仅从该文所附实物彩图看,似为老胎新釉的“复窑”赝品,不像接胎(老底足,新碗壁、新釉),因为接胎赝品流釉过多,几乎不露胫。笔者已见到十余件这类老胎新工的木叶或剪纸贴花赝品。看来,这类高仿品已走出了福建,蔓延于国内收藏品市场,极少量见于古玩店铺中,但地摊上未见。
笔者早已著文告诫瓷友,陶瓷收藏是为了研究,如不考察窑址,不多看标本,多了解些古代窑业技术,只能是学习的初级阶段。第二阶段是:走出书斋,向古窑址、实物等要答案、学知识,结合研究。掌握瓷器鉴别应具备主要两点是:瓷器发展史知识和瓷器烧造工艺知识(包括窑炉、窑具、器物成型、化学元素、烧成气氛等)。该文附图,釉层表面光亮,有做旧消火的不自然。相信有经验的古陶瓷鉴定家对色泽、釉光的反应是最为敏感的,凭直觉可以感性地判别出来,达到只可意会、不可言传的境界。因为我过多的形容解释,对于不内行的藏者,也很难产生联想共鸣。仅从烧造工艺来解释吧,该文附图显示:铁胎,证明火候较高;内釉“牛毛纹”及外釉几乎褐黑窑变、少光泽,从烧造原理上而言为火候不到的“半生烧”次品釉;无釉泪,还是火候不够(窑中摆放位置原因)。这里矛盾(也是破绽)就出现了,无釉泪的生烧釉面为何胎体火候那么高?表层釉面光亮而表层下却是生烧的涩釉?原来这是一件当时的废弃品,被人挖出后,再次加饰木叶、施釉回窑重烧所至。另外,建窑不见该文所言“圆唇、敛口、深腹”式碗盏,是否为其描述有误?建窑深腹碗为束口、撇沿、尖唇,未见其所言式样。如不是其描述有误,那么也有可能是次品出土时口沿小有破损,造假者复窑前做了修复改变。其次,附图“宋建窑木叶盏”内外釉色不同,叶片纹色黑褐为底釉色,不似吉州窑的叶片纹呈蛋黄色,却与吉州窑的剪纸贴花碗一样的釉为褐黑,釉为所谓“牛毛纹”以黄色为主调的乳浊色。因此可确定作伪者参照了吉州窑剪纸贴花二次施釉工艺而复窑出炉的。再者,两片叶纹过小,所居盏内位置过挤,过于拘谨,盏内凹底也不适宜贴木叶。这些,都是造假者所遗留下的漏洞。
另外,造假者还有不少花招,部分在我的其他有关黑釉瓷文论中已说过,这里不再重复赘述。

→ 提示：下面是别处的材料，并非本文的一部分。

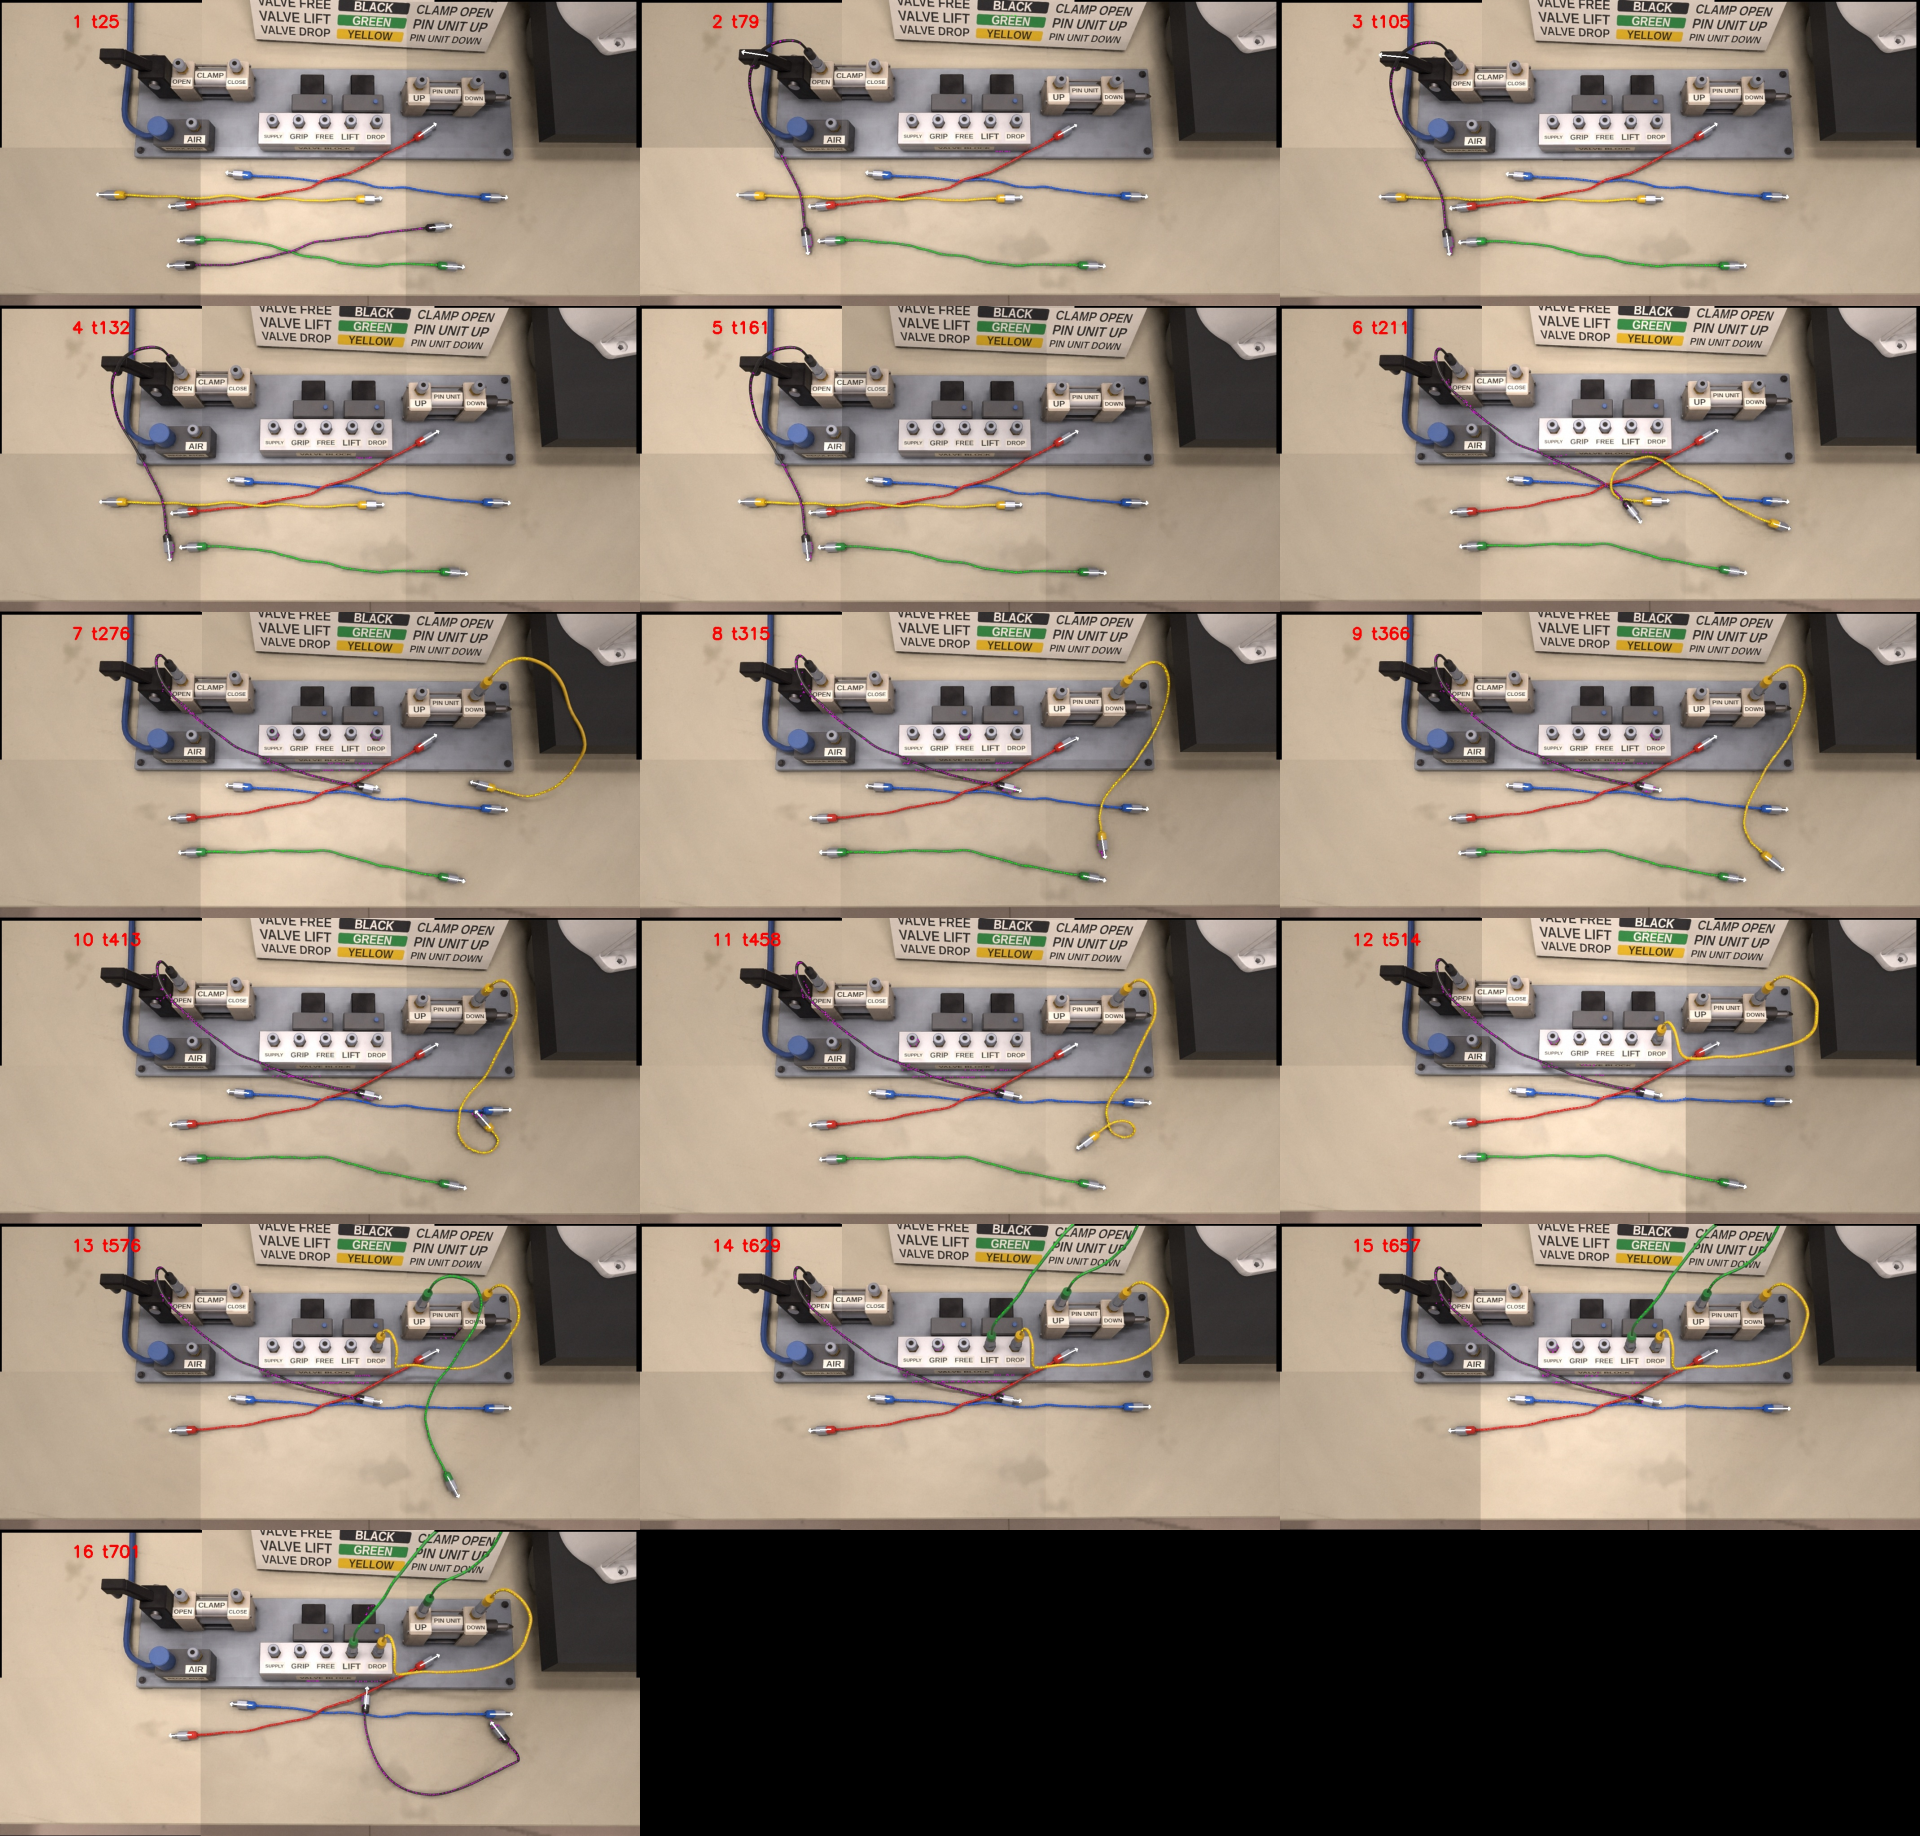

只想再告诉大家,标本是用来研究的,不要只收集好的标本,也要收集研究一些生烧、半生烧、微生烧标本,这样才会吃透。也就不会拿着一个赝品?高谈什么“这是目前国内外发现的宋代建窑‘木叶’牛毛纹艺术釉盏珍贵品种,填补了宋代建窑木叶纹器物的空白,也丰富了宋代建窑黑釉文化的内涵。”一个赝品,哪能说“为学术界、收藏界提供了一个十分珍贵的实物资料”呢?只能说为藏界再一次提供了一个辨伪的学习机会。如果它也能算“是一件难得的珍品、极品”的话。你将会看到,这类“珍品、极品”过段时间会越来越多。